The concentration of the drug showing 50% RNA level relative to the control (DMS0 only, no drug added) with respect to the value obtained by correcting the quantitative value of the replicon RNA with the quantitative value of the endogenous control (GAPDH). Was calculated from the plot and used as the EC50 value. The cytotoxicity was calculated by plotting the drug concentration at which the number of viable cells showed a 50% level relative to the control (only DMS0 without drug added group) as the CC50 value.

The results are shown in Table 1.

【table 1 】

HCV replicon replication inhibitory activity:

EC50 (μΜ) Test compound <0.5 The results of the above test examples showed that the compound (I) of the present invention or a salt thereof had anti-hepatitis C virus activity.

Claims

Scope of claim General formula (I) below

A preventive and / or therapeutic agent for hepatitis C or a therapeutic agent comprising the compound (I) or a salt thereof represented by the following formula:

2. Use of the compound (I) or a salt thereof according to claim 1 for the manufacture of a medicament for preventing or treating hepatitis C.

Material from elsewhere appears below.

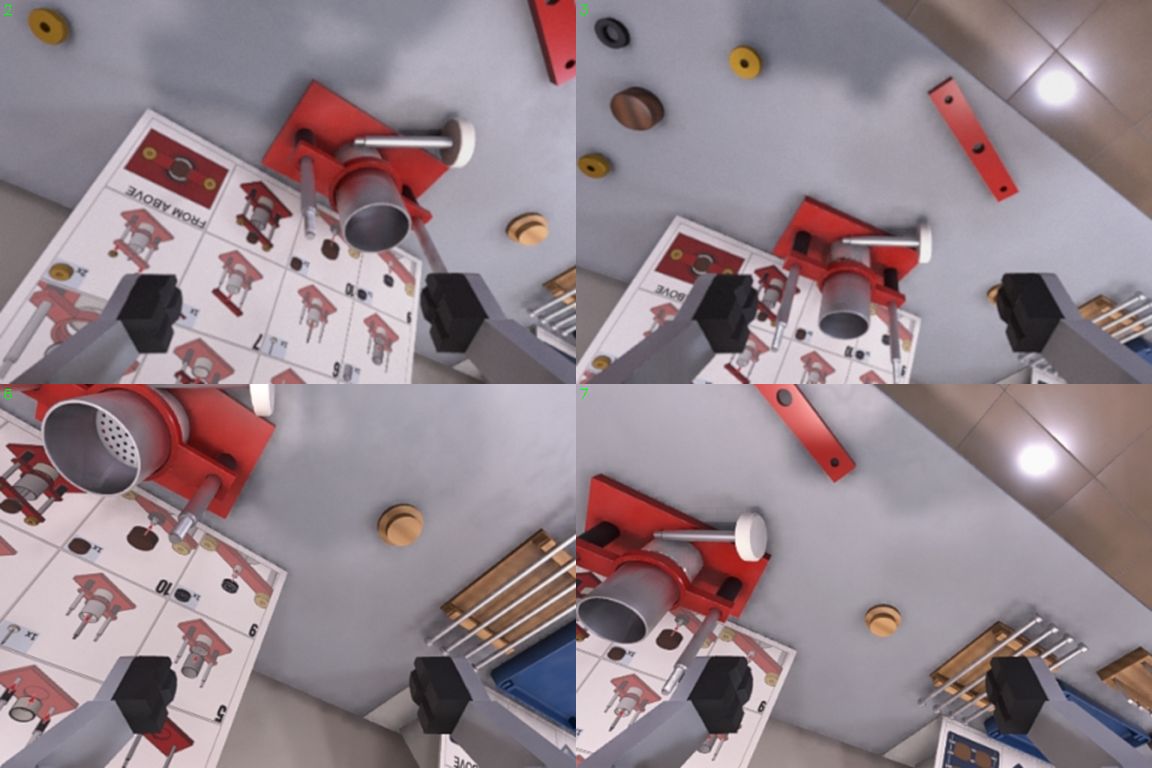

3. A method for preventing and / or treating hepatitis C, which comprises administering the compound (I) according to claim 1 or a salt thereof to a human or an animal.

4. A commercial package consisting of a functional book stating that the compound (I) or a salt thereof according to claim 1 is or is to be used for the prevention and / or treatment of hepatitis C. Goods.